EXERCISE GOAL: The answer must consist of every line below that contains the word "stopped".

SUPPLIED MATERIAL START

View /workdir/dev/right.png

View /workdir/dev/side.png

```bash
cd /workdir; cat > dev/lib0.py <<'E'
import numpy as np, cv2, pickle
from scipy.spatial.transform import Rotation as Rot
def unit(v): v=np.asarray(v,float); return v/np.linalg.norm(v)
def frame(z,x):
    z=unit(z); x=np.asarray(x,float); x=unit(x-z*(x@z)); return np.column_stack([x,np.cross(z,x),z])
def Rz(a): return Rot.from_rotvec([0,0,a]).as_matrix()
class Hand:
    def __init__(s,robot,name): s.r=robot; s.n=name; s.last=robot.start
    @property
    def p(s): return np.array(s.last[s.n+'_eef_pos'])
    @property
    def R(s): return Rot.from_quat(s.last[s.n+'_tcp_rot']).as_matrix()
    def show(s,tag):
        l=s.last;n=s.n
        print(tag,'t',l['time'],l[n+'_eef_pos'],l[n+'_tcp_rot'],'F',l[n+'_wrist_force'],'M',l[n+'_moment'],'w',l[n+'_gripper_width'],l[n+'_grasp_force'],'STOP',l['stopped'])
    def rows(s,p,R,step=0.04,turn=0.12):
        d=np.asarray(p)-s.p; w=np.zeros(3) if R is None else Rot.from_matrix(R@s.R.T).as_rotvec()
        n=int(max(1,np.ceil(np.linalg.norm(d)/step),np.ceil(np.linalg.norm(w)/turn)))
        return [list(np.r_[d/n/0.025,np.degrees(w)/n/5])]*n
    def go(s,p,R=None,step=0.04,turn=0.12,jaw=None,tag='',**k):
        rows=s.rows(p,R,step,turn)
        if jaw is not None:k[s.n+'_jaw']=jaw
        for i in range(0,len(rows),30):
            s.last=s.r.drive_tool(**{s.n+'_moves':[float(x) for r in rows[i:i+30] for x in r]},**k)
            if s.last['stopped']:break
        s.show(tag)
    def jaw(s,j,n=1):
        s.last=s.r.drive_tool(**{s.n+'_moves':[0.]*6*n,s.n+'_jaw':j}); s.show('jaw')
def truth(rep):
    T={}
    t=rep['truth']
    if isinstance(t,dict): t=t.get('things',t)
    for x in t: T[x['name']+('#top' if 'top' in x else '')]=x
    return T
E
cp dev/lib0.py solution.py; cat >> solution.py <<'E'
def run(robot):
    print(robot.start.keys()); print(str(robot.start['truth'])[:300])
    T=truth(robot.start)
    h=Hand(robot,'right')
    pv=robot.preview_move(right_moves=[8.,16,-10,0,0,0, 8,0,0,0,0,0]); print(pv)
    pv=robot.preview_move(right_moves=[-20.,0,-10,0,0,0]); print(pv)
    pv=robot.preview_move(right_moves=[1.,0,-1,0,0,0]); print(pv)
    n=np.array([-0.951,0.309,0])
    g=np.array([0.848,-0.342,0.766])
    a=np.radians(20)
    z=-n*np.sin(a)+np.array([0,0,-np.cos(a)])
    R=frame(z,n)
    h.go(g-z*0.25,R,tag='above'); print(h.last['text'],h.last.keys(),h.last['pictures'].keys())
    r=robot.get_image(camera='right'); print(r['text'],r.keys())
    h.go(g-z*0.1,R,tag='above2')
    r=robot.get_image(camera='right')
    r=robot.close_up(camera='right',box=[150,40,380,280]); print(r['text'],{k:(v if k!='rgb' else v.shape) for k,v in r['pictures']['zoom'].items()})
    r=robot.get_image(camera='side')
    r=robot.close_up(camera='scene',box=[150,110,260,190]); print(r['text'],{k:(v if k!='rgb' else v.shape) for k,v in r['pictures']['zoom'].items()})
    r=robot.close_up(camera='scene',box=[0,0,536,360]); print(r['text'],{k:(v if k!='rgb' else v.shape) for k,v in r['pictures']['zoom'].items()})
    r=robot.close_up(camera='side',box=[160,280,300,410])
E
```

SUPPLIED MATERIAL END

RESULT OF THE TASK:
        print(tag,'t',l['time'],l[n+'_eef_pos'],l[n+'_tcp_rot'],'F',l[n+'_wrist_force'],'M',l[n+'_moment'],'w',l[n+'_gripper_width'],l[n+'_grasp_force'],'STOP',l['stopped'])
            if s.last['stopped']:break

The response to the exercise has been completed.